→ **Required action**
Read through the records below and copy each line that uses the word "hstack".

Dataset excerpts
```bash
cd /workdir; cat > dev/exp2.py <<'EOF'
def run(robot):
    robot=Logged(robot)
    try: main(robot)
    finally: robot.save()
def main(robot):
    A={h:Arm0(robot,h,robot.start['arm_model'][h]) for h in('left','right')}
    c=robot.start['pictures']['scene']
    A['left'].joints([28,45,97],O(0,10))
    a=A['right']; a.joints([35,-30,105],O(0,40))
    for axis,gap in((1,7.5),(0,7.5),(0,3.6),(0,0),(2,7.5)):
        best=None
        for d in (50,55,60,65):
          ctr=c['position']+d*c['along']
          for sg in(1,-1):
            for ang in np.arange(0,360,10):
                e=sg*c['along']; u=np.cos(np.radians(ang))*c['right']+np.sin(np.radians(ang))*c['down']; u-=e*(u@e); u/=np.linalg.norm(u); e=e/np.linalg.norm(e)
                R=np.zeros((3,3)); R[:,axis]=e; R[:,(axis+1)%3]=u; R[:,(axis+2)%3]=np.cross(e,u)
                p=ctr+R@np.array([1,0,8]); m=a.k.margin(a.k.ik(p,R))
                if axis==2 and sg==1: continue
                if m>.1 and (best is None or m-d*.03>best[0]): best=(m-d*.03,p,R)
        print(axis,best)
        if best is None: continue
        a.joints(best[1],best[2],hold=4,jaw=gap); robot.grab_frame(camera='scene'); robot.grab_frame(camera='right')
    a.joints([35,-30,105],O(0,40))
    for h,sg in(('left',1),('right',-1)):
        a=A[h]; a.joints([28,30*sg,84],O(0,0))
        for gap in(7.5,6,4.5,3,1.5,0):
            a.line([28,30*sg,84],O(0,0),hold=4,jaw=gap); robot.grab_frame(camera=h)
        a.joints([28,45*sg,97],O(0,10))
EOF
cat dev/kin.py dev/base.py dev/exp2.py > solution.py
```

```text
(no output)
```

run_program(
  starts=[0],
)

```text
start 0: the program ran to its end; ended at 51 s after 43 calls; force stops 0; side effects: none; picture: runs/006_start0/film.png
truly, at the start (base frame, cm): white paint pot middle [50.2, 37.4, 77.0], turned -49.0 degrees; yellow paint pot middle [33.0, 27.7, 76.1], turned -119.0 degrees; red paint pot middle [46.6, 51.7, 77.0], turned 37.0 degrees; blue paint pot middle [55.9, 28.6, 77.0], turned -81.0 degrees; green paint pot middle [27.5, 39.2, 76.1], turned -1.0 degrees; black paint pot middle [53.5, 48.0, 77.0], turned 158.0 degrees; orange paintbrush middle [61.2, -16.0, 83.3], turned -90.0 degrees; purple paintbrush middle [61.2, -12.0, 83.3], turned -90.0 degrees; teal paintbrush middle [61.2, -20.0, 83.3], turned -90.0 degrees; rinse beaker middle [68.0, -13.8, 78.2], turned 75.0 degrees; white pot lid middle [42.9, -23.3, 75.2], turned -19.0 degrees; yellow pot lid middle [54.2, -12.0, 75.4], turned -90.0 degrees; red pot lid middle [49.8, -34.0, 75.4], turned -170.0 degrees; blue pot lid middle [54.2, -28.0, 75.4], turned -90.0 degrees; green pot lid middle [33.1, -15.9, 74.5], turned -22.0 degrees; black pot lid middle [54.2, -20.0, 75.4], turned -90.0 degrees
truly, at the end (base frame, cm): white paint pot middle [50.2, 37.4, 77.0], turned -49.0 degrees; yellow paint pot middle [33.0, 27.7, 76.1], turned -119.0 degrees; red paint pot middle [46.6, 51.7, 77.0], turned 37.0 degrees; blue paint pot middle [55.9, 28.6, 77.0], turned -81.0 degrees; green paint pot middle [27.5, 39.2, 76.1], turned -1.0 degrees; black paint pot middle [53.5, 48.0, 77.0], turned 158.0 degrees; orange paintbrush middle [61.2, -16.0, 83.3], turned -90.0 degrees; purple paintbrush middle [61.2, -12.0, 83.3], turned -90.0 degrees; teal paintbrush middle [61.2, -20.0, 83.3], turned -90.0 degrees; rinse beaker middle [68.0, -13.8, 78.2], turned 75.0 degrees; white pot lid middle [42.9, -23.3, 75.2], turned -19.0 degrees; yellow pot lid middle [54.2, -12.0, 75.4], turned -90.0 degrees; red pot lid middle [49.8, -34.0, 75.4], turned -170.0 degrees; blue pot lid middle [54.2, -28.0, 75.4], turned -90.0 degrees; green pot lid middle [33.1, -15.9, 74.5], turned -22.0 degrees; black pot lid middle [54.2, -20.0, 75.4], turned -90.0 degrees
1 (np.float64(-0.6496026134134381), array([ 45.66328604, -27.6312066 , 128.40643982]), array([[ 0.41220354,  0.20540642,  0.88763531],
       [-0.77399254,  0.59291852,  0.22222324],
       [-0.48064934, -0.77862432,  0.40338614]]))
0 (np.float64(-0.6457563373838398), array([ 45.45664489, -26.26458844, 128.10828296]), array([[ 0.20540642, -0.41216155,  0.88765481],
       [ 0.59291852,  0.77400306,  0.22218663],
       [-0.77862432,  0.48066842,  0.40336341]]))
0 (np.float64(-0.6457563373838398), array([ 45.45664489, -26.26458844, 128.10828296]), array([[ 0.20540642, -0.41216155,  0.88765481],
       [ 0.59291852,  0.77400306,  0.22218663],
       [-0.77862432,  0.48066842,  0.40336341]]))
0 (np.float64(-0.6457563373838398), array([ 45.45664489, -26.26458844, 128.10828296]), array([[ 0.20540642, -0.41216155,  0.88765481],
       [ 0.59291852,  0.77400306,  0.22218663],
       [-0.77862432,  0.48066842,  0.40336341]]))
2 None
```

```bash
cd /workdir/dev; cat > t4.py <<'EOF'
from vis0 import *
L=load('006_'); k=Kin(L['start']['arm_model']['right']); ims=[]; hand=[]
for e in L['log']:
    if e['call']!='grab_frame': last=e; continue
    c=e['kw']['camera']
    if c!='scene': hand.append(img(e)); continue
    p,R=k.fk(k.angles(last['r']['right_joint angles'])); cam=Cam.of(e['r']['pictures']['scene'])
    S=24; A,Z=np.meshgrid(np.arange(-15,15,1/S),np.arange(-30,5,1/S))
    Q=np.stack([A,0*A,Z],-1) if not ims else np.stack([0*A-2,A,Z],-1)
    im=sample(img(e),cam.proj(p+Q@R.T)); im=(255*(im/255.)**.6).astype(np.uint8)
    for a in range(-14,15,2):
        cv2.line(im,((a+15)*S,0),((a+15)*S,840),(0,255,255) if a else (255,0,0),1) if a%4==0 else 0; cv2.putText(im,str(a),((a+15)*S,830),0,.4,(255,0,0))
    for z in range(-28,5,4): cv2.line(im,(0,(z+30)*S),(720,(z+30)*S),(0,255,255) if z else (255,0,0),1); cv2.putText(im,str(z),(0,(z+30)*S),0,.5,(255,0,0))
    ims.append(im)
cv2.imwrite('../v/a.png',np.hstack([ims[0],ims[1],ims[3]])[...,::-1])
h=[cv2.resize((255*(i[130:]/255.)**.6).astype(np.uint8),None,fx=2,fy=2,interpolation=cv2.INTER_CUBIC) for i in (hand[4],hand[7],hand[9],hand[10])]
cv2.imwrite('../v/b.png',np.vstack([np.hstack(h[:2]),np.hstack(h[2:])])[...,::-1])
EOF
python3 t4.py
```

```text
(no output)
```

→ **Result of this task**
cv2.imwrite('../v/a.png',np.hstack([ims[0],ims[1],ims[3]])[...,::-1])
cv2.imwrite('../v/b.png',np.vstack([np.hstack(h[:2]),np.hstack(h[2:])])[...,::-1])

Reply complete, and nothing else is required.